Razia menargetkan wilayah Cilodong, Jalan Baru menuju Cikampek dan Kopo, dan dimulai pukul 21.00 Wib, dipimpin langsung Kasidaop Bayu Permadi. Sempat terjadi kejar-kejaran dengan para PSK di perkebunan jati dan petak umpet di sejumlah hotel serta warung remang-remang.

“Kami meringkus para PSK ini adalah upaya menertibkan dan menegakkan Perda sesuai undang-undang yang berlaku demi menciptakan suasana kondusif, terutamanya memberikan ketenangan di bulan Ramadhan ini.
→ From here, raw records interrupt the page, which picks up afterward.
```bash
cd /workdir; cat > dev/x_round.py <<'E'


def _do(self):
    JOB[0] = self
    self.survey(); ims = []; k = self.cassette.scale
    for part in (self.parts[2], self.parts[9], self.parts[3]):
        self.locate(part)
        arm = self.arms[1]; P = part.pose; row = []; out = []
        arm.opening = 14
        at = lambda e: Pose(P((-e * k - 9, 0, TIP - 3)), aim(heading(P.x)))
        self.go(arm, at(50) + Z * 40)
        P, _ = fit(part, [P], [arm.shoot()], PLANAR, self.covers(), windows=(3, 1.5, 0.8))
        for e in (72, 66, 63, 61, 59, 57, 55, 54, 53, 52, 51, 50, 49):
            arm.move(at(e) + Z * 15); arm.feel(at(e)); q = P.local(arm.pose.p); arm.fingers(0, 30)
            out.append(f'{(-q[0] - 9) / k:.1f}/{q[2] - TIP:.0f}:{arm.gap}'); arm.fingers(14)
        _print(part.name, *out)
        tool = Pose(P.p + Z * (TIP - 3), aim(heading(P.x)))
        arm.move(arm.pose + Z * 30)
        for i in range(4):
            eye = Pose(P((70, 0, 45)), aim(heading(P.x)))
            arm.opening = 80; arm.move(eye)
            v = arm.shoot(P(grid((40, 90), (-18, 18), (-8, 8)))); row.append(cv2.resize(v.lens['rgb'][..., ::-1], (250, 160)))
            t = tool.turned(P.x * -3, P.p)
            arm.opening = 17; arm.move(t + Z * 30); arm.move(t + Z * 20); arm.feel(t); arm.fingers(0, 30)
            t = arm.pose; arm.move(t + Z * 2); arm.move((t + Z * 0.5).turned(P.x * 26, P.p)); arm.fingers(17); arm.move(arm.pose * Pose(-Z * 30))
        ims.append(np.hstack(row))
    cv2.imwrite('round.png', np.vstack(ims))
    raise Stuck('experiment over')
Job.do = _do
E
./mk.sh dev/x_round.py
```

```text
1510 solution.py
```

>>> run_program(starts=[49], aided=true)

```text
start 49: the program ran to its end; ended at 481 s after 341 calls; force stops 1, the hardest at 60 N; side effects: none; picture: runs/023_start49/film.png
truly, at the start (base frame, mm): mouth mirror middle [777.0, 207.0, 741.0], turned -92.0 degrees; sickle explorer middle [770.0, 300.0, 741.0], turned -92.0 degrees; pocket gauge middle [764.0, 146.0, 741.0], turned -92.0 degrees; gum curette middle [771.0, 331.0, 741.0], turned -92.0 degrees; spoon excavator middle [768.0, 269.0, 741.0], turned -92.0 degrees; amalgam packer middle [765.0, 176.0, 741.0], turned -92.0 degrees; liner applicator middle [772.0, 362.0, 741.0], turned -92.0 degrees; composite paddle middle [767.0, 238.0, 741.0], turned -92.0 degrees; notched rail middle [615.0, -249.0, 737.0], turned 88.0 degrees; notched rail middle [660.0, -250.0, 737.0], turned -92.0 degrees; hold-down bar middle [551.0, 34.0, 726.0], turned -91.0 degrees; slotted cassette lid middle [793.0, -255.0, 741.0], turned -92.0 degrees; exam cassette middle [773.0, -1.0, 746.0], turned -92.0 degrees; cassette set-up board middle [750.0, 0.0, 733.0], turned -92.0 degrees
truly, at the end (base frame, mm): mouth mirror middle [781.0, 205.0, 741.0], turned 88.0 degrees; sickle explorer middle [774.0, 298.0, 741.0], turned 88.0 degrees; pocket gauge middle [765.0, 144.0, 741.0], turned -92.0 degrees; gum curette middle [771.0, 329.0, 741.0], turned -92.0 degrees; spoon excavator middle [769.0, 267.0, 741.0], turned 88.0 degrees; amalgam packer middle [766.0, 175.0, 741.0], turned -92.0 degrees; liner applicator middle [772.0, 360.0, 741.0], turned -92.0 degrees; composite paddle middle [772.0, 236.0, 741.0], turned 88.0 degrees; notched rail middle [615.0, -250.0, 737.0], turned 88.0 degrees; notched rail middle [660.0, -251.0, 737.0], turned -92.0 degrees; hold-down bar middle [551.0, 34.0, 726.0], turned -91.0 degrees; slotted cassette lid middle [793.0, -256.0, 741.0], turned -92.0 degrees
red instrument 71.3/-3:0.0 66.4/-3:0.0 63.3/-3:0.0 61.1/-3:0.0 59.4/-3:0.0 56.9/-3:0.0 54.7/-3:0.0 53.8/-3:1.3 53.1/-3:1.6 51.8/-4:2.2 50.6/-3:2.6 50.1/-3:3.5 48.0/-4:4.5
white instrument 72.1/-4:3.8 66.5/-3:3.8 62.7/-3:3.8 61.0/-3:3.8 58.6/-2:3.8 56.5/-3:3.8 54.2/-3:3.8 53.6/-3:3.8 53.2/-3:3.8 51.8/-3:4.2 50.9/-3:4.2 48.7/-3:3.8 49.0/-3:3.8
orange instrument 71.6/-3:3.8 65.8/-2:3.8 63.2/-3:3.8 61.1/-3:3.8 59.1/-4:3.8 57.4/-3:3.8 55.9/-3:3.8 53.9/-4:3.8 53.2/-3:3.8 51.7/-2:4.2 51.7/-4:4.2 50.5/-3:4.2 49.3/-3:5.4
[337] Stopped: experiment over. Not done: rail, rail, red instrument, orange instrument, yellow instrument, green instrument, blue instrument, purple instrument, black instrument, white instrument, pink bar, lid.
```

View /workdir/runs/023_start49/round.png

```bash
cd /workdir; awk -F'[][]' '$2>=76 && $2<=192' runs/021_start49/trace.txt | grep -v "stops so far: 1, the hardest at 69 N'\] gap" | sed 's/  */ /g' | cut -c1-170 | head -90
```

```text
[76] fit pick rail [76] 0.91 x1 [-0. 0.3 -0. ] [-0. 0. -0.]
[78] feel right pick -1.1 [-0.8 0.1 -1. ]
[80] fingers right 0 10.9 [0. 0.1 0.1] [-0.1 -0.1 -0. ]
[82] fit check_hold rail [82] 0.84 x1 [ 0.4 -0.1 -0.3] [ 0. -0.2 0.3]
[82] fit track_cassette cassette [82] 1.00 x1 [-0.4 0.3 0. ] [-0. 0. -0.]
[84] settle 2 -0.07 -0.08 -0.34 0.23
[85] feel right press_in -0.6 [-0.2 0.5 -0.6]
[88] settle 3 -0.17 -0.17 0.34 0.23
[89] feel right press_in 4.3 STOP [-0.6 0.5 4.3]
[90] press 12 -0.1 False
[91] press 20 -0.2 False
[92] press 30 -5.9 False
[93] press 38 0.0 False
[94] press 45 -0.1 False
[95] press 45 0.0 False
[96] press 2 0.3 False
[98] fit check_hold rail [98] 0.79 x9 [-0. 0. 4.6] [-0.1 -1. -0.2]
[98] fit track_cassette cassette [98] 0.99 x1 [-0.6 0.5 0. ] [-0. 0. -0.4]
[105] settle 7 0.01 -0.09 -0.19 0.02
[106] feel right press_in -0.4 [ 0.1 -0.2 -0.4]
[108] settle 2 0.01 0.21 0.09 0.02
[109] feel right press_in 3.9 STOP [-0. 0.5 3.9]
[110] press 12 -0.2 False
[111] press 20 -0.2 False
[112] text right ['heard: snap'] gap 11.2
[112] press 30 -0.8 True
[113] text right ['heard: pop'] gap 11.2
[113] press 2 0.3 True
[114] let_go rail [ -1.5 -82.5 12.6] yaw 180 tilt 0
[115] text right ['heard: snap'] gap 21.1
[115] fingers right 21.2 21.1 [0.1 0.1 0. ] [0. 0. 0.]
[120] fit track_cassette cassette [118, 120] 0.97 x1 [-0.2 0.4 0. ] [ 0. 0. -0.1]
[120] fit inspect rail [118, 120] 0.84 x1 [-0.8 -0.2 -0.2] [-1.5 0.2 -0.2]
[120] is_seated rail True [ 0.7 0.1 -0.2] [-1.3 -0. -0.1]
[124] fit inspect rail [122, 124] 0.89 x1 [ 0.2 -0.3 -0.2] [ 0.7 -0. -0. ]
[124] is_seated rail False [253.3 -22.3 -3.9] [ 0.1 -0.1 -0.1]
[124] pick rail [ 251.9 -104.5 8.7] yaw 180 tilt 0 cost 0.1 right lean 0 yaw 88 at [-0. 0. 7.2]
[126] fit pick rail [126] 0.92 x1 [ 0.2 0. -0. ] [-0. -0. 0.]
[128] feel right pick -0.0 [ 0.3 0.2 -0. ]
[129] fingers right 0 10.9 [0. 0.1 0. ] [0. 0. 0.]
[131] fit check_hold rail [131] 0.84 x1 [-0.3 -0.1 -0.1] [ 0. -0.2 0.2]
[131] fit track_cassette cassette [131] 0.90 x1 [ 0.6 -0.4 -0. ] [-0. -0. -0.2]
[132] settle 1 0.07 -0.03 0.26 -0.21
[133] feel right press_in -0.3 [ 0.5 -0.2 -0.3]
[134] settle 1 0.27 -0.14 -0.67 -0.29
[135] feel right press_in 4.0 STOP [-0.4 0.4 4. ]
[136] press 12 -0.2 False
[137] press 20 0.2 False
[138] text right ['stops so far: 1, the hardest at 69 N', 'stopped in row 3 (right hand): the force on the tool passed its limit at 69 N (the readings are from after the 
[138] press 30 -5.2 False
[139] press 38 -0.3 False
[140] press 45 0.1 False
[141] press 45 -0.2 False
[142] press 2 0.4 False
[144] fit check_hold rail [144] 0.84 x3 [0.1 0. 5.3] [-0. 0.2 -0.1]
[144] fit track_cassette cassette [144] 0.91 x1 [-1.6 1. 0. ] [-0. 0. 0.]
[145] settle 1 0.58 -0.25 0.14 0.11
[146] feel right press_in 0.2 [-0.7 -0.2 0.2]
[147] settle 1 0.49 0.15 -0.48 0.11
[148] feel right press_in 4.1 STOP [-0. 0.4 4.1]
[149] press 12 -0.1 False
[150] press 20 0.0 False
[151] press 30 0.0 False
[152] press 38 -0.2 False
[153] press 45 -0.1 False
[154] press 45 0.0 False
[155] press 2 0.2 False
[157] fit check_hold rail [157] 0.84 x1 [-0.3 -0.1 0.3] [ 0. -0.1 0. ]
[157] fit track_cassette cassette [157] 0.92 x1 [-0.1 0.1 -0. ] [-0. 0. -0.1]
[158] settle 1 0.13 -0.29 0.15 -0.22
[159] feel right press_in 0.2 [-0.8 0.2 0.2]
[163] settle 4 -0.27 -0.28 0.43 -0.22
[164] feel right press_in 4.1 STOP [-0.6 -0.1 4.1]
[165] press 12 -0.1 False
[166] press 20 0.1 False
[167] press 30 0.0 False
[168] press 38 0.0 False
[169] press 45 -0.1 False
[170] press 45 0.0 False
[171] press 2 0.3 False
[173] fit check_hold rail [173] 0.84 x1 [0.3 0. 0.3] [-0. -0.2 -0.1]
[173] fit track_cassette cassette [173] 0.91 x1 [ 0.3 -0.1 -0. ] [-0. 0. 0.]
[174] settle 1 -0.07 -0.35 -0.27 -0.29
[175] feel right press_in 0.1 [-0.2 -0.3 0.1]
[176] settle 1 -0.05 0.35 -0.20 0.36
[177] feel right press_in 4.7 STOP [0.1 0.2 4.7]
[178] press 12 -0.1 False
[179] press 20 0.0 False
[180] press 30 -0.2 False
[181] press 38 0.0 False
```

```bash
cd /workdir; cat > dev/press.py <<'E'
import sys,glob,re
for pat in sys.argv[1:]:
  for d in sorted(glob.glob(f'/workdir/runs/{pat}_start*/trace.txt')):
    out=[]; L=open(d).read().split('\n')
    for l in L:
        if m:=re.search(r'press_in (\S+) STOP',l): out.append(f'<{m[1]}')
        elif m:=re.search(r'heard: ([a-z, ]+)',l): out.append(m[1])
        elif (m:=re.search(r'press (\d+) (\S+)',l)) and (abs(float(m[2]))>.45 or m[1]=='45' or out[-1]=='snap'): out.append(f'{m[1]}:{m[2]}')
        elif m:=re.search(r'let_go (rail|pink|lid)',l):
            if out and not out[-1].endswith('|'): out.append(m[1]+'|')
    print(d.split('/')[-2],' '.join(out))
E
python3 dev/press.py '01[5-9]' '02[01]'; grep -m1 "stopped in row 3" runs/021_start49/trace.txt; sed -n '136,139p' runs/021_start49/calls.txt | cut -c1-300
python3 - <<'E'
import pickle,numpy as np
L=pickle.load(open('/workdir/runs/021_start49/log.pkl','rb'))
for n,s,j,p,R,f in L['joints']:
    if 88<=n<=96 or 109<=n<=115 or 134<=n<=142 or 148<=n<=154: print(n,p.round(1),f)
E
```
Kami juga mentertibkan sejumlah hotel dan wisma yang disinyalir menampung pasangan gelap atau belum sah,” kata Bayu Permadi.

Kasubag TU, Wahyu Mulyana memaparkan, dari sekian yang terjaring razia terdapat dua pasangan yang merupakan remaja belum menikah yang menginap di hotel.

“Semuanya kami data dan sementara ini kami memberikan pengarahan agar pelaku mendapati efek jera dan saya harap tidak ada lagi pelanggaran yang sama atau kami akan memberikan peringatan yang lebih tegas jika kembali tertangkap di kemudian hari,” tegasnya.

Sebelum itu pada Kamis pagi, Polres Purwakarta menggelar operasi Pekat (Penyakit Masyarakat) dan berhasil mengamankan 80 preman, 2 pengedar ganja. Sementara ratusan botol minuman keras dari warung remang-remang sampai pedagang keliling tanpa izin.